Steve McOrmond’s poetry has appeared in Canadian literary magazines including Event, The Fiddlehead, Geist, Grain, Malahat Review, The New Quarterly and Prairie Fire, and online at Maisonneuve, Jacket (Australia) and nthposition (UK). His work also appears in the anthology Breathing Fire 2: Canada’s New Poets (Nightwood 2004). His first book of poetry Lean Days was short-listed for the Gerald Lampert Memorial Award. In 2006, he received a “Highly Commended” award in the Petra Kenney International Poetry Contest. He lives in Toronto.
Christina McRae lives in Wolfville, Nova Scotia, with her family. Her poetry appears in many literary journals including Descant, Prairie Fire, Room of One's Own, Pottersfield Portfolio and The Antigonish Review. In 2001, Christina was awarded first place in the Writers' Federation of Nova Scotia's Atlantic Writing Competition for poetry. Next to Nothing is her first full-length collection.
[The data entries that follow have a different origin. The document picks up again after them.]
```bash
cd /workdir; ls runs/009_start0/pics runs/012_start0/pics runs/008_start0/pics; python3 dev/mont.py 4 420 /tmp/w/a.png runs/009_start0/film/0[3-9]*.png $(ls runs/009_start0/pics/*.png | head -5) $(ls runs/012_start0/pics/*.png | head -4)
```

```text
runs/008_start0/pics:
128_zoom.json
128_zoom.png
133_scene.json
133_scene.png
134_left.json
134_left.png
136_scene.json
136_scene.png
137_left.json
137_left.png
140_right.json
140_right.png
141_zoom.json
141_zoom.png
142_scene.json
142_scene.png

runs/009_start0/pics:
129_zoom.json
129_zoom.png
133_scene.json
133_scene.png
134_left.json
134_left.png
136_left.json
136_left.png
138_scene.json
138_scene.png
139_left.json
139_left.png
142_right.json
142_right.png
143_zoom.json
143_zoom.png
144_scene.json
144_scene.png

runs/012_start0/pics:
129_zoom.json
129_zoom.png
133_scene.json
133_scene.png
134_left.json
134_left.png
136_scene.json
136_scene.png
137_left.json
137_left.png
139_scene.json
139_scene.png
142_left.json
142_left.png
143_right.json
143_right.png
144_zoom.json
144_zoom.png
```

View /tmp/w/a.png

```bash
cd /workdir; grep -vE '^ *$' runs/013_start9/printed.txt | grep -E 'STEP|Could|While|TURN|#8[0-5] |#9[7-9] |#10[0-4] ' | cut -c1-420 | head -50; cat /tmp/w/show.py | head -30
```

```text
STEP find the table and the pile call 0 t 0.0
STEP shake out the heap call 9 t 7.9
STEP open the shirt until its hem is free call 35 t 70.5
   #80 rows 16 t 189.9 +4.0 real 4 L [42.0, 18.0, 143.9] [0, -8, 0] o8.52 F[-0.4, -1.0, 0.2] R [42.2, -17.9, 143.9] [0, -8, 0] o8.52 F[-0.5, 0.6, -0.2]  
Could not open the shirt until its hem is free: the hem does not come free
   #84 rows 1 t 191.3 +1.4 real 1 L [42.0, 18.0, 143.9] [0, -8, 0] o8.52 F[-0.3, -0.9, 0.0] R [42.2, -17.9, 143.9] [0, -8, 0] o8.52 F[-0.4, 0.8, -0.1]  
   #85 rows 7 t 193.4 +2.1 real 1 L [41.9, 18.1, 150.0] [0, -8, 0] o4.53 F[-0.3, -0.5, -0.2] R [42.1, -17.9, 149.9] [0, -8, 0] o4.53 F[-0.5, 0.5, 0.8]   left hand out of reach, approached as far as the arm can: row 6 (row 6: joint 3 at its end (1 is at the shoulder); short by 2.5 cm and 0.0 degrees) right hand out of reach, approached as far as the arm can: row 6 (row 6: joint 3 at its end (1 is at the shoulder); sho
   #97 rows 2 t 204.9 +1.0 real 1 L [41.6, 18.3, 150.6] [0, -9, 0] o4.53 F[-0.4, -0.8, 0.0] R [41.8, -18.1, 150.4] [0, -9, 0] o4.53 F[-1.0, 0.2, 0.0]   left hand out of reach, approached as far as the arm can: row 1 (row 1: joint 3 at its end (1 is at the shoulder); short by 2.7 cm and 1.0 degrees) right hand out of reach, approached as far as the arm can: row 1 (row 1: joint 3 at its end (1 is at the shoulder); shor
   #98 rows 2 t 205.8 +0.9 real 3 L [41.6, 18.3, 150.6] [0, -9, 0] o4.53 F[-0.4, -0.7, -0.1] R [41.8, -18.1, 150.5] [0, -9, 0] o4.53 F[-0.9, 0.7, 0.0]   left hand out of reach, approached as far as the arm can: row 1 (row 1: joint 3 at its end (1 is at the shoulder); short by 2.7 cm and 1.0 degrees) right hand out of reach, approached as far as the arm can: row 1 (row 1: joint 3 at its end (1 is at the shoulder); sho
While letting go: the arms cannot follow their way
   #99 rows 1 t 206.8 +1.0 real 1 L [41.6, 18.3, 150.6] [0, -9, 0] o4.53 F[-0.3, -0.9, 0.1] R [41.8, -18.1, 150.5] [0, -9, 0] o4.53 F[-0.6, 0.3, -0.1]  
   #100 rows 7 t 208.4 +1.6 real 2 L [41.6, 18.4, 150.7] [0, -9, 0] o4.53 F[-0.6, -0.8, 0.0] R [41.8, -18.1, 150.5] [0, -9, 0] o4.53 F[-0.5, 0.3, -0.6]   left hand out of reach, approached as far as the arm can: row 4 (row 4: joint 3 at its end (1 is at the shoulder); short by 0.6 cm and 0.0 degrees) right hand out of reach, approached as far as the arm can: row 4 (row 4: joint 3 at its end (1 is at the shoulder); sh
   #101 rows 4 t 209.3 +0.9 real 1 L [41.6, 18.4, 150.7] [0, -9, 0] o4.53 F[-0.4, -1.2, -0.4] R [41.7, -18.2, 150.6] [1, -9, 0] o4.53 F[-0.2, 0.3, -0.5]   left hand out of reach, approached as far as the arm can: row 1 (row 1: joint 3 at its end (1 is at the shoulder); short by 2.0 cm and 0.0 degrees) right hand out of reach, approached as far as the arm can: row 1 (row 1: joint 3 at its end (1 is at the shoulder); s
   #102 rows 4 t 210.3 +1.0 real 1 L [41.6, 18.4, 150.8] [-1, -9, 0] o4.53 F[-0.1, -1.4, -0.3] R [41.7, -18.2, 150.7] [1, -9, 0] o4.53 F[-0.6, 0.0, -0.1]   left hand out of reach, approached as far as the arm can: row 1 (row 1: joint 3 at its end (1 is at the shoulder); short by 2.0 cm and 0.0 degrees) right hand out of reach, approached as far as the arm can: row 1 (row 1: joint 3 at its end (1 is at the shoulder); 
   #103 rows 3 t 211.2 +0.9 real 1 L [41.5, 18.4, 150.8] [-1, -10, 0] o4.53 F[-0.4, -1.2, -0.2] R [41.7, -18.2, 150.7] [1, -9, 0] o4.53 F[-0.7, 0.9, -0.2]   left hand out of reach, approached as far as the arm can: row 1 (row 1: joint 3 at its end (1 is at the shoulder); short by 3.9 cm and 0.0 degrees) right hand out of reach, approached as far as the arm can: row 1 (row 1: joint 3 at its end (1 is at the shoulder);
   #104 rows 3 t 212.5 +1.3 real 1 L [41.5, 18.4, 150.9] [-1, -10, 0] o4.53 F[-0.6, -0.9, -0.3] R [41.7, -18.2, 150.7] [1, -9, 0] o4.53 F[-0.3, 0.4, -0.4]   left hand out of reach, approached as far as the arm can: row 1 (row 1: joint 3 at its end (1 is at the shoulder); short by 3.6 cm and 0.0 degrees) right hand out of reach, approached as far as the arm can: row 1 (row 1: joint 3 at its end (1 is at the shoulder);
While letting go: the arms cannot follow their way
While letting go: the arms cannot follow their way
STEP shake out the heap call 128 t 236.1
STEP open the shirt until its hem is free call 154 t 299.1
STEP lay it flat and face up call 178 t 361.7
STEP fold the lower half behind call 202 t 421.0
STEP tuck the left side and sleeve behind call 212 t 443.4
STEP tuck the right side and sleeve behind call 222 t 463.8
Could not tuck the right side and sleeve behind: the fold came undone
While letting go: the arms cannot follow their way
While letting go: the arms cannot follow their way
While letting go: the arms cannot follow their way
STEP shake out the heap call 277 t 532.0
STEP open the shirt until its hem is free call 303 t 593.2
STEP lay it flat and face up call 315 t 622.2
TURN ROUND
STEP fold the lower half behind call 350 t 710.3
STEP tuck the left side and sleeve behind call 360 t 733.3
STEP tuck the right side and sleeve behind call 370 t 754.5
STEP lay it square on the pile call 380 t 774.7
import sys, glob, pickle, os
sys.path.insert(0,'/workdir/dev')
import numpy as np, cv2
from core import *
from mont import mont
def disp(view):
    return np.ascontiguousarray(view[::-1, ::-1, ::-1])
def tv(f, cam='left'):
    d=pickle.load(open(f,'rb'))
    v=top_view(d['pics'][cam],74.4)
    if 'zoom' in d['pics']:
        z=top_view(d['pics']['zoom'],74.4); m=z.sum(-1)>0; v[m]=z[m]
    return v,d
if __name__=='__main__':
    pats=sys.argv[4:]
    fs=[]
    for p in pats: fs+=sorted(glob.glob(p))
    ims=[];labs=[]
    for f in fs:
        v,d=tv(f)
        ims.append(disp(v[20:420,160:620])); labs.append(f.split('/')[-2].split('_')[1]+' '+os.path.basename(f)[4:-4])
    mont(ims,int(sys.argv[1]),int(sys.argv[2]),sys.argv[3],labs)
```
Robert Moore was born in Hamilton, Ontario and now resides in Saint John, New Brunswick. Currently a professor of English at the University of New Brunswick in Saint John, his poetry has appeared in The Fiddlehead, Wascana Review, Ink Magazine, The New Quarterly, Canadian Author, Prairie Fire, Maisonneuve, Pottersfield Portfolio, The Gaspereau Review, CV2, and Quadrant. His first book of poetry, So Rarely in Our Skins (finalist for both The Atlantic Poetry Prize and the Margaret and John Savage First Book Award, and long-listed for the ReLit Award in Poetry), came out in 2002. His second book, Museum Absconditum (2006), also long-listed for the ReLit Award, was published in 2006. He is also the author of a dozen plays.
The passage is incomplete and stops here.